Many people picked up hobbies during the pandemic, resulting in an unexpected bump in demand for many consumable materials like lumber, drywall, paint, tape, fabric, paper, and more. Many people took their hobbies further and turned them into full-fledged pandemic side-hustles. As a result, suppliers saw a sharp increase in demand.

What’s happening now?

Many lockdown hobbies were temporary, like small crafts. But some pandemic hobbies are sticking around, like cooking at home and DIY home improvement. This is partly due to consumer preferences, and partly due to reduced spending on things like commute and tourism.

Health and wellness

Throughout the pandemic, health and environmental concerns have shifted to the forefront of many consumers’ minds—especially millennials, who now make up the majority of consumers. The work-from-home movement also seems to have contributed to CPG trends that emphasize health, wellness, and self-care. Overall, we’re seeing a larger demand for products that help consumers achieve greater health, fitness, nutrition, appearance, and sleep. 

What’s happening now?

Faced with a public health crisis, an unstable healthcare system, and unpredictable retirement, younger consumers are prioritizing their health. They are reevaluating many cultural norms about what kind of food they eat and how it makes them feel. As a result, the CPG market is seeing increased demand for nutritional supplements, balanced meals, fresh food subscription services, and plant-based alternatives. 

Sustainability

Sustainable brands were already on the rise long before the pandemic (again, largely thanks to millennials) and the last two years have seen the CPG sustainability trend gain even more momentum. The rise of online shopping and direct-to-consumer sales has brought waste—especially in distribution and packaging—into the spotlight. Many consumers are now beginning to favor compostable materials, fresh food, and minimal packaging.

What’s Happening Now?

As climate concerns garner more attention, sustainability is emerging as a critical consumer value—especially in the CPG sector. Consumers are more mindful of the waste they’re creating with their habits, and lots of people are seeking products with low or net-positive impacts on the environment.

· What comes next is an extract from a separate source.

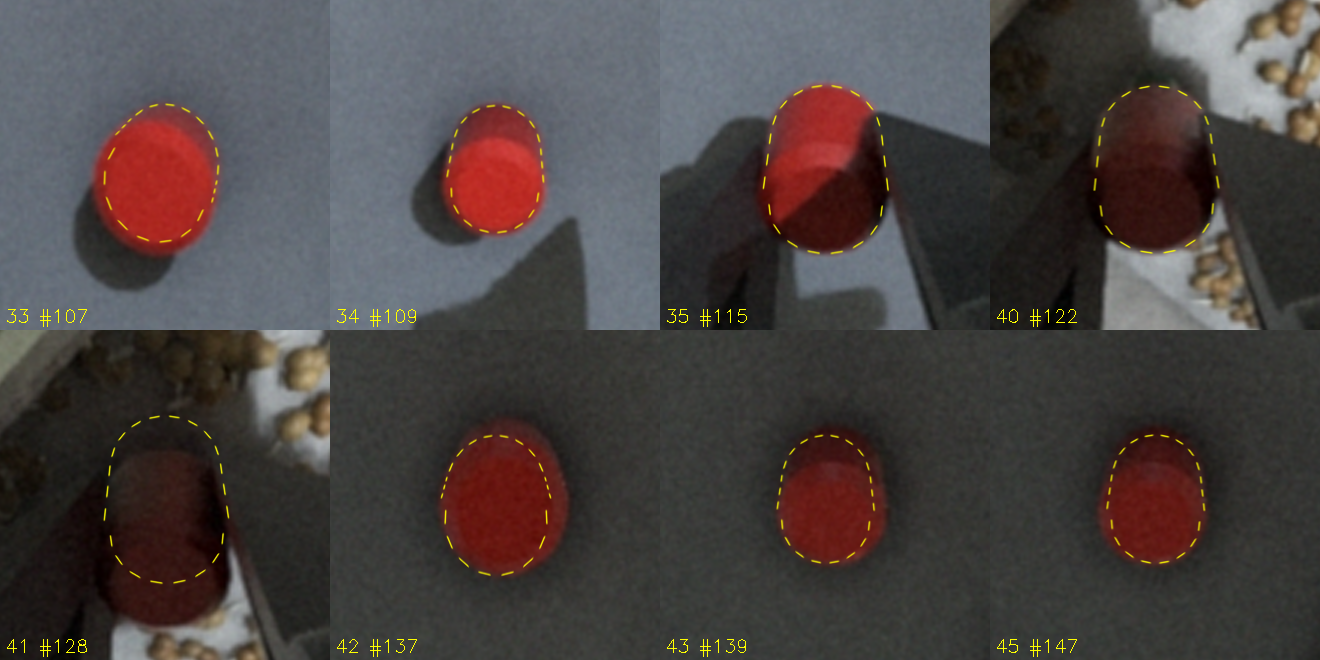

Many consumers are even willing to pay a premium for sustainability in the form of compostable packaging and low-carbon production and distribution.

What did we learn?

The pandemic demonstrated how quickly global events can change consumer values and spending habits. Some brands reacted quickly to consumer data and turned adversity into opportunity, while other brands were too slow and either lost market share or closed their doors for good. We can see from the way the pandemic impacted the CPG sector that agile research, thorough market data, and fast pivots made the difference between massive success and crippling failure.